Was ist das Simpson-Golabi-Behmel-Syndrom?
Das Simpson-Golabi-Behmel-Syndrom (SGBS) ist ein Großwuchssyndrom, das mit Fehlbildungen, reduzierter Intelligenz und erhöhtem Tumorrisiko einhergeht. Insbesondere Jungen sind betroffen.
Wie wird die Diagnose Simpson-Golabi-Behmel-Syndrom gestellt?
Die Diagnose wird klinisch durch einen mit Syndromen erfahrenen Experten gestellt.
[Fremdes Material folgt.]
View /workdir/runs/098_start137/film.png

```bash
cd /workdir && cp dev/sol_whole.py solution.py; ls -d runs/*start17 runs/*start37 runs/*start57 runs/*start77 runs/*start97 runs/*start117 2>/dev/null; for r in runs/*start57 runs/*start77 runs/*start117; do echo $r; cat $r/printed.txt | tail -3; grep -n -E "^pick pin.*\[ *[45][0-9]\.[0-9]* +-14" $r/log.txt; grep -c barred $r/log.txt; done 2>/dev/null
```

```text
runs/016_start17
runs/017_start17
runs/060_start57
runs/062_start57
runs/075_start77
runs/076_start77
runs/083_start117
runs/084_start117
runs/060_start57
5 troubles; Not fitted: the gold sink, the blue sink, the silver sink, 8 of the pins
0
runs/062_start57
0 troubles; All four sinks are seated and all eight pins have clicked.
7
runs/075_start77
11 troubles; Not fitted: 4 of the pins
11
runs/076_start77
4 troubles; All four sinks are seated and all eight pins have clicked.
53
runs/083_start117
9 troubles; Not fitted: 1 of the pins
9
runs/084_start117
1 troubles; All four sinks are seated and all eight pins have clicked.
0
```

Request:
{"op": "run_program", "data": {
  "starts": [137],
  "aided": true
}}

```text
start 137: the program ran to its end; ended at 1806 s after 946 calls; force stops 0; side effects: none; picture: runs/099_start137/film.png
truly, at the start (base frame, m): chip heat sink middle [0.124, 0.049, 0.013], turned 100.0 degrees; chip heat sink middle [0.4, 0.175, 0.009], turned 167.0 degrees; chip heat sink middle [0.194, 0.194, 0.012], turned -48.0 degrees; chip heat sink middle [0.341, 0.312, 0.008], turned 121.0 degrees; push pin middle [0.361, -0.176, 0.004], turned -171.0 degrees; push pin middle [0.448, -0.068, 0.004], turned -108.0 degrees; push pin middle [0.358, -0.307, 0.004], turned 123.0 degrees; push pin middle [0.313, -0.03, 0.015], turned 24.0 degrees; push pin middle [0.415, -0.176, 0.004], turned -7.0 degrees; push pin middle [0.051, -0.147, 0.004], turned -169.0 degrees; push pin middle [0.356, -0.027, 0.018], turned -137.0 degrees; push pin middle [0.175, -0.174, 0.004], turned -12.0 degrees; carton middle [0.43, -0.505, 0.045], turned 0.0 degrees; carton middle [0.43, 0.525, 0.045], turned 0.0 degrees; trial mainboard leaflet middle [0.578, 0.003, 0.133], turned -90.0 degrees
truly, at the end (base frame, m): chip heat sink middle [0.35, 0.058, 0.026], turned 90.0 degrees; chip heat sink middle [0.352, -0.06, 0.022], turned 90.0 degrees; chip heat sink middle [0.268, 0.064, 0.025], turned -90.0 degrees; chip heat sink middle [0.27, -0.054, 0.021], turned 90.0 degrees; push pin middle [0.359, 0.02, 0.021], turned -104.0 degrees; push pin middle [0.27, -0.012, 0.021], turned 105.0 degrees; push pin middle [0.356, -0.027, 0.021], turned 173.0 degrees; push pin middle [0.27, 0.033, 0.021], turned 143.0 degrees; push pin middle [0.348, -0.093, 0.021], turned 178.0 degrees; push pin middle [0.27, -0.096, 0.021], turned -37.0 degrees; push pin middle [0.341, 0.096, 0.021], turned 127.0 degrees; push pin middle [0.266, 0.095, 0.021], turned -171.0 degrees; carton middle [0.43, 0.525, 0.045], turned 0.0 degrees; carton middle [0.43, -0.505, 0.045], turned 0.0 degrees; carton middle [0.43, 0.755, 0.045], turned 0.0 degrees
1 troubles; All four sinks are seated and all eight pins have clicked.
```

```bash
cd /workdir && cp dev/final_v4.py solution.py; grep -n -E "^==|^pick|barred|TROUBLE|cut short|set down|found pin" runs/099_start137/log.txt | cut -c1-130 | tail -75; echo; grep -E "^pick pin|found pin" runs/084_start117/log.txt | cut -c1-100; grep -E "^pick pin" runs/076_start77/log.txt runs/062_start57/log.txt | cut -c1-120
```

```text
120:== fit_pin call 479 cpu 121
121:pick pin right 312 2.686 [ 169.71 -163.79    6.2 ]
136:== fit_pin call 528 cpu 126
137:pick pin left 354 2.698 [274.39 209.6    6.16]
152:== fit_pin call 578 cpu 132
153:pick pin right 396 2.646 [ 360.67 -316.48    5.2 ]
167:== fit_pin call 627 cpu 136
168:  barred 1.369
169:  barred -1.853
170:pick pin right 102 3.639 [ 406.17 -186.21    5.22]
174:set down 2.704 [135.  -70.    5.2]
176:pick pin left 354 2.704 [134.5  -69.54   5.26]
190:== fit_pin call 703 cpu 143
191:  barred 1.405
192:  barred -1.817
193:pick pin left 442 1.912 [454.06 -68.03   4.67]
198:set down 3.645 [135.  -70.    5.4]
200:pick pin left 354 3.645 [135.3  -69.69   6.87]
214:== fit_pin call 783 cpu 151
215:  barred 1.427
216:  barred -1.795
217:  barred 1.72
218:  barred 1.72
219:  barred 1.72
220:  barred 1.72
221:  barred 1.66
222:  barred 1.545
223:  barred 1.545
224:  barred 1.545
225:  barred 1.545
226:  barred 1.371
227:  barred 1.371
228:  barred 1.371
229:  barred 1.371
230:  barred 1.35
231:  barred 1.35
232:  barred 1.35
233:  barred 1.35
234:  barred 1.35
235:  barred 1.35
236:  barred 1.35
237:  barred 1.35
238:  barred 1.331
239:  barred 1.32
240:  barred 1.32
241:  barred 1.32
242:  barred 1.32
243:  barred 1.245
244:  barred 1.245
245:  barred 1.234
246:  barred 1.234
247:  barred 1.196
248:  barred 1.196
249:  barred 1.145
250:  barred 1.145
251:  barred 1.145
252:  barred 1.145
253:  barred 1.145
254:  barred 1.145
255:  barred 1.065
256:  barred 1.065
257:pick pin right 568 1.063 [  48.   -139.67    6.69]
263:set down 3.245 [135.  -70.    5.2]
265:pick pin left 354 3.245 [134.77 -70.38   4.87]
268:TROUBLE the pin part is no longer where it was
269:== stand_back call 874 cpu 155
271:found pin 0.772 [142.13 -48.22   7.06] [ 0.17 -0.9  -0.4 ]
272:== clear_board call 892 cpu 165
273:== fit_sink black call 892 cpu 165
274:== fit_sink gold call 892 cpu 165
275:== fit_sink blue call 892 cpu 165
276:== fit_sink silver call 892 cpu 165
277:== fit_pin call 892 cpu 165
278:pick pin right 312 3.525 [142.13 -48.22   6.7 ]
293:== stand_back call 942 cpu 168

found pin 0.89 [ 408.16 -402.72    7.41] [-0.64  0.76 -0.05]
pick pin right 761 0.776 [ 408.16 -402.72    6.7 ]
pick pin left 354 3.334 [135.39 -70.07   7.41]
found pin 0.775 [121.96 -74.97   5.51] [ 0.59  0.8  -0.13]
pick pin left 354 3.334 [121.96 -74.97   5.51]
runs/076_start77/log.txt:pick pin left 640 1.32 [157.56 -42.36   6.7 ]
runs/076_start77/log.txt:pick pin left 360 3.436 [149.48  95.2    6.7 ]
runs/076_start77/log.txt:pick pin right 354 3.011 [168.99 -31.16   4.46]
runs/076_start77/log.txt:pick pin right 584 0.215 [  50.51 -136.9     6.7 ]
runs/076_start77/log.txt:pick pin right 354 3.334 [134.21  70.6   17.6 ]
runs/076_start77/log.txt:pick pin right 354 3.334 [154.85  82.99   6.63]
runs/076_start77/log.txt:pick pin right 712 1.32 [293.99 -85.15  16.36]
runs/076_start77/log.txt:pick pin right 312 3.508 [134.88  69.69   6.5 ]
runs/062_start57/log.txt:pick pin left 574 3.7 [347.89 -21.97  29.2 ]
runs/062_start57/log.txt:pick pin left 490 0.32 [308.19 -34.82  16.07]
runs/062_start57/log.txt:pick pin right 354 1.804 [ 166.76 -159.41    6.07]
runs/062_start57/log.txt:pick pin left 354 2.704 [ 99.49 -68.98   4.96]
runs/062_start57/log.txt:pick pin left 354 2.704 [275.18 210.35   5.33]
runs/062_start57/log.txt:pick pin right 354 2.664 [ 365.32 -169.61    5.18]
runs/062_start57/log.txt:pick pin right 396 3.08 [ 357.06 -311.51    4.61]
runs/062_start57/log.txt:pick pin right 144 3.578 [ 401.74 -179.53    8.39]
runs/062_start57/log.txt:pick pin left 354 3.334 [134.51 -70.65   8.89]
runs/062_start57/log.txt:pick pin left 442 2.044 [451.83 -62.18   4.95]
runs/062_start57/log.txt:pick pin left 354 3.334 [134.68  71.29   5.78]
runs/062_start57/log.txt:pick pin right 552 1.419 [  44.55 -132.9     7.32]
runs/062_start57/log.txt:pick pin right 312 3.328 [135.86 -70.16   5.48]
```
Der Nachweis einer Mutation in GPC3 oder GPC4 sichert die Diagnose.
Wie hoch ist das Krebsrisiko?
Es wird geschätzt, dass 8% der Kinder einen Nierentumor bekommen (Wilmstumor). Dies ist aber eine grobe Schätzung. Für die anderen Tumore ist das Risiko noch weniger bekannt.
Wodurch entsteht das Simpson-Golabi-Behmel-Syndrom?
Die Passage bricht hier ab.